Timing is another thing to consider. If you happen to be switching jobs just as your company has merged/is merging, and you want out of your non-compete agreement, keep this in mind: the company is obligated to keep a note of pending or potential legal action on their books, which are accessible to the other company during due diligence. In other words, a company may be more likely to let you out of your non-compete agreement, or at least negotiate it, to prevent even a threat of legal action.
It’s also possible that some of the terms of the agreement don’t apply to you. If you work in a lower level position that is not privy to super secret information, many of the terms in your agreement refer to information you were never privy to. Klaus has negotiated for and against non-competes. “It’s less of an issue for people not in key positions,” he says. “If you don’t have access to key information you can go to your company and see if they will be reasonable.”

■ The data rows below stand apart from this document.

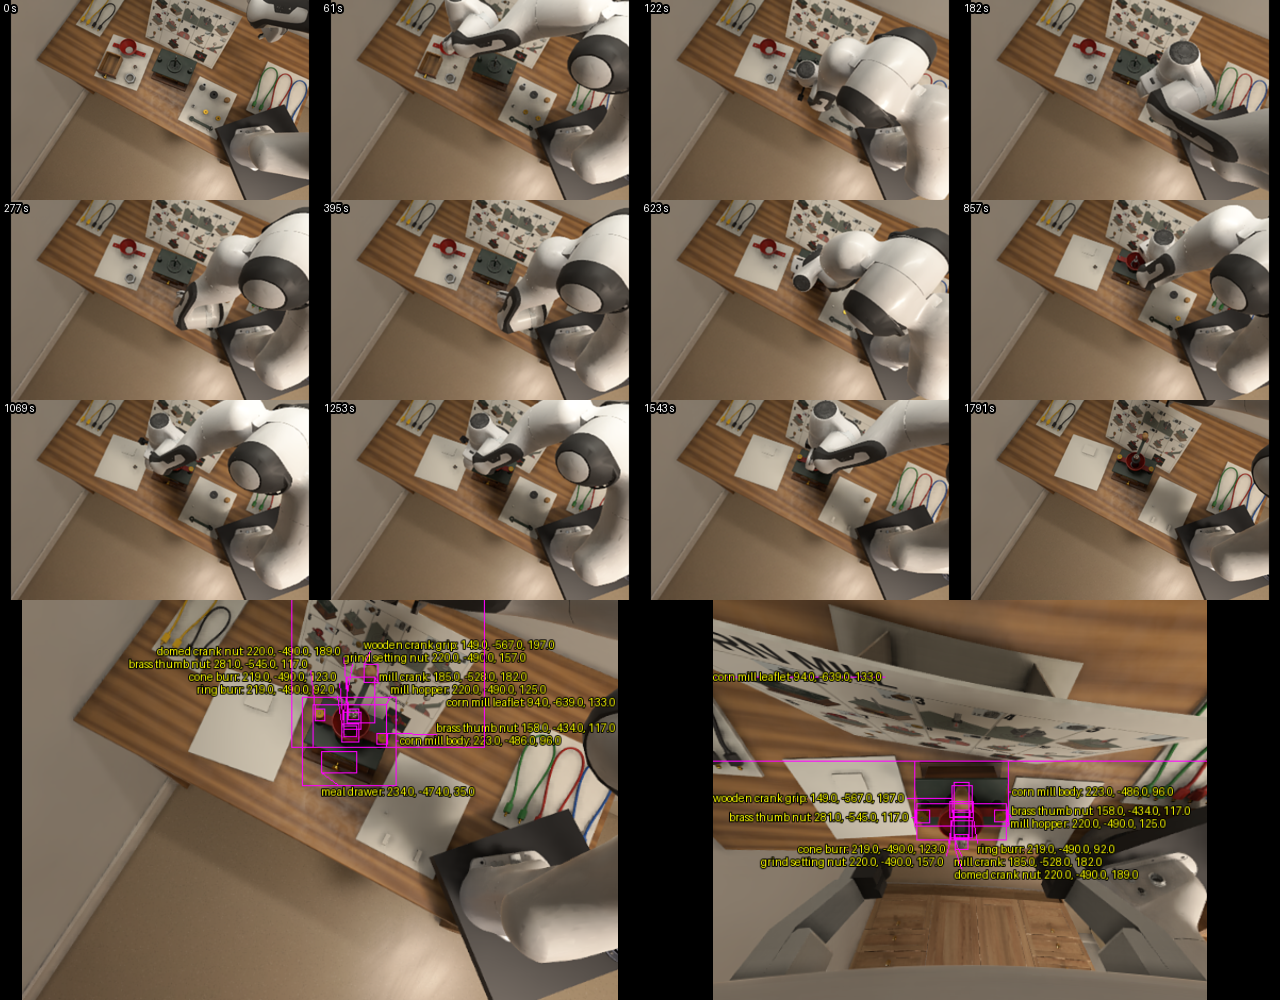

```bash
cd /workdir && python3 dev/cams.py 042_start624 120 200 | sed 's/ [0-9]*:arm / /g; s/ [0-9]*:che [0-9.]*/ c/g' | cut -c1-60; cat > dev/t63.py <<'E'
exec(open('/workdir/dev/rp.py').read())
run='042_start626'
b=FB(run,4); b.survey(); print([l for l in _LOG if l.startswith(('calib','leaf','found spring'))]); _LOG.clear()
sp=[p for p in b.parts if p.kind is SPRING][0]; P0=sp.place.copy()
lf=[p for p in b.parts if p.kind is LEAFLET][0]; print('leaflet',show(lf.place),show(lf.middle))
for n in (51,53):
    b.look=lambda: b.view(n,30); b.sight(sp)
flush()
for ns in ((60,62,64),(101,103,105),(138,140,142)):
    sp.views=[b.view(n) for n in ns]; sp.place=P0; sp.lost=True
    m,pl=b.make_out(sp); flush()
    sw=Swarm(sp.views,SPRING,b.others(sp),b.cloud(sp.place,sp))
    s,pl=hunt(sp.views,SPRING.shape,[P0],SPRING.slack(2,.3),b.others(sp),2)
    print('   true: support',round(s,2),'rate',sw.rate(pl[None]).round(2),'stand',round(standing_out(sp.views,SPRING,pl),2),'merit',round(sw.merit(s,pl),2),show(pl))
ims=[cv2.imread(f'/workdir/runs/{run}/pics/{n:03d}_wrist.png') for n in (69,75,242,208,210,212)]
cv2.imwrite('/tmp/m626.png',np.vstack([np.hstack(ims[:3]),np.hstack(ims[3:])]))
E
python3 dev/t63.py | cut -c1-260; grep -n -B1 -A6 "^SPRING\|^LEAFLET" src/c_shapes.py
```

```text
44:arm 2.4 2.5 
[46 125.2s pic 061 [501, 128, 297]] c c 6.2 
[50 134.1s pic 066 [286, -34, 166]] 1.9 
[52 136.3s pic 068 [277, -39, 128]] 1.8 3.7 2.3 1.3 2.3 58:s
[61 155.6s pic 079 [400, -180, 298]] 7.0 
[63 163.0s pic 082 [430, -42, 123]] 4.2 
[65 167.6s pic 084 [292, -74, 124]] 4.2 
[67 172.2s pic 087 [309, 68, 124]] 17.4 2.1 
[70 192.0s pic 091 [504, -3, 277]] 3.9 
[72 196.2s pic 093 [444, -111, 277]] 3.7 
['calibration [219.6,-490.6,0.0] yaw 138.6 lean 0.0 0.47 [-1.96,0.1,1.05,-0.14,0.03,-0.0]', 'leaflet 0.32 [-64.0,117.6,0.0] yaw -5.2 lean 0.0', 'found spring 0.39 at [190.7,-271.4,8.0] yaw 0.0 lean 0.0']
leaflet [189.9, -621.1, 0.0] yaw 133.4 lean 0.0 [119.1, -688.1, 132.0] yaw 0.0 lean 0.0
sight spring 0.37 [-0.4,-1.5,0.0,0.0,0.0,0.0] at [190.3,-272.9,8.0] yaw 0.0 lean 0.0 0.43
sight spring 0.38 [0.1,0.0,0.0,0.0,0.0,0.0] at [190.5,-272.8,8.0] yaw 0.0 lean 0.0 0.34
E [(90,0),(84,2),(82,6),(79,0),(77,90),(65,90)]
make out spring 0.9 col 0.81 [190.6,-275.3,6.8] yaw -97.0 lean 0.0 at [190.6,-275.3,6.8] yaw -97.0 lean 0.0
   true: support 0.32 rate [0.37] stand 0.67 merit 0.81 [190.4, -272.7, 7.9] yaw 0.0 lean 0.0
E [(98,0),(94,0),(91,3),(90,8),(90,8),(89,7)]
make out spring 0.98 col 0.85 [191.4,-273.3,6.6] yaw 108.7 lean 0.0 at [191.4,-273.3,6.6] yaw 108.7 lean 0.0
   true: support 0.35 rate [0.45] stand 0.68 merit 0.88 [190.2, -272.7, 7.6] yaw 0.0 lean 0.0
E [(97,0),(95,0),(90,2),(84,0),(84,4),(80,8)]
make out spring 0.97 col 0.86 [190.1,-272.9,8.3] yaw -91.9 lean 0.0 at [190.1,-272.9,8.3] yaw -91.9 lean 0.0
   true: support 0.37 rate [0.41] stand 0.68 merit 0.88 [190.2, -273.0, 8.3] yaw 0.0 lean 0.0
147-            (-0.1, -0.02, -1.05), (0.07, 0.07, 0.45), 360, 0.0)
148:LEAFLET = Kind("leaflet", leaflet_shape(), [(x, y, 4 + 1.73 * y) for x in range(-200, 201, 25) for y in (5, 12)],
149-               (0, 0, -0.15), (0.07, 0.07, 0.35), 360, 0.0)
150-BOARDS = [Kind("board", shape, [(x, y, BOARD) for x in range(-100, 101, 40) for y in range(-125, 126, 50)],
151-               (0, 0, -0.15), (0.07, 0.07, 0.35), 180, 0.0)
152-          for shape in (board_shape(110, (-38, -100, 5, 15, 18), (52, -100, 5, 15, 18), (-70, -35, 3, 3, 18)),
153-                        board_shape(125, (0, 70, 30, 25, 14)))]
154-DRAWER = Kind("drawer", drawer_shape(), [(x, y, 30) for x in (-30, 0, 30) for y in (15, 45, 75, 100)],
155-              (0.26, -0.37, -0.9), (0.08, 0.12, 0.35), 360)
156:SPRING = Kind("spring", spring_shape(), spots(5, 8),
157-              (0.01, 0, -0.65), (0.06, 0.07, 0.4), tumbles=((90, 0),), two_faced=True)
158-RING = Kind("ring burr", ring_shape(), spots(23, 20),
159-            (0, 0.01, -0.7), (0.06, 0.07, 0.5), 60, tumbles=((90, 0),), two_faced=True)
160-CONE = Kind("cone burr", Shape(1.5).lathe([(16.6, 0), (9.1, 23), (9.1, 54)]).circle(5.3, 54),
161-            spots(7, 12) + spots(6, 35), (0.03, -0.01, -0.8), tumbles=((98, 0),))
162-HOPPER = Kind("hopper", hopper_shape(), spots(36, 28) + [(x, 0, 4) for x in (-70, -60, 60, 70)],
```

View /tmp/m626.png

If you did have access to key information, but would like to leave your position for a better one in less time than your agreement allows, find out if you have any leverage. For example, find out if you can either reduce the terms or increase your pay. “You can also agree to sign a confidentiality agreement if you want to leave your non-compete early, but don’t want to get sued,” says Klaus. “If there’s a client list involved, a reasonable company might be willing to sign a separate non-disclosure agreement stating that you wouldn’t disclose that list.”
We’re not saying don’t sweat it entirely – be smart about it. If you are looking for your next job or taking on a secondary job, you might want to go back and read (please tell me you kept a copy of) what you signed. Just be informed about your particular situation. “Unfortunately, employees are putting themselves at risk if they do not get all of these employee contracts reviewed by an employment attorney before they sign them,” says Swanson. “And that includes top managers right down to garage mechanics.”
* I’m not a lawyer and I don’t play one on TV, so you’re not allowed to take this article as legal advice, okay?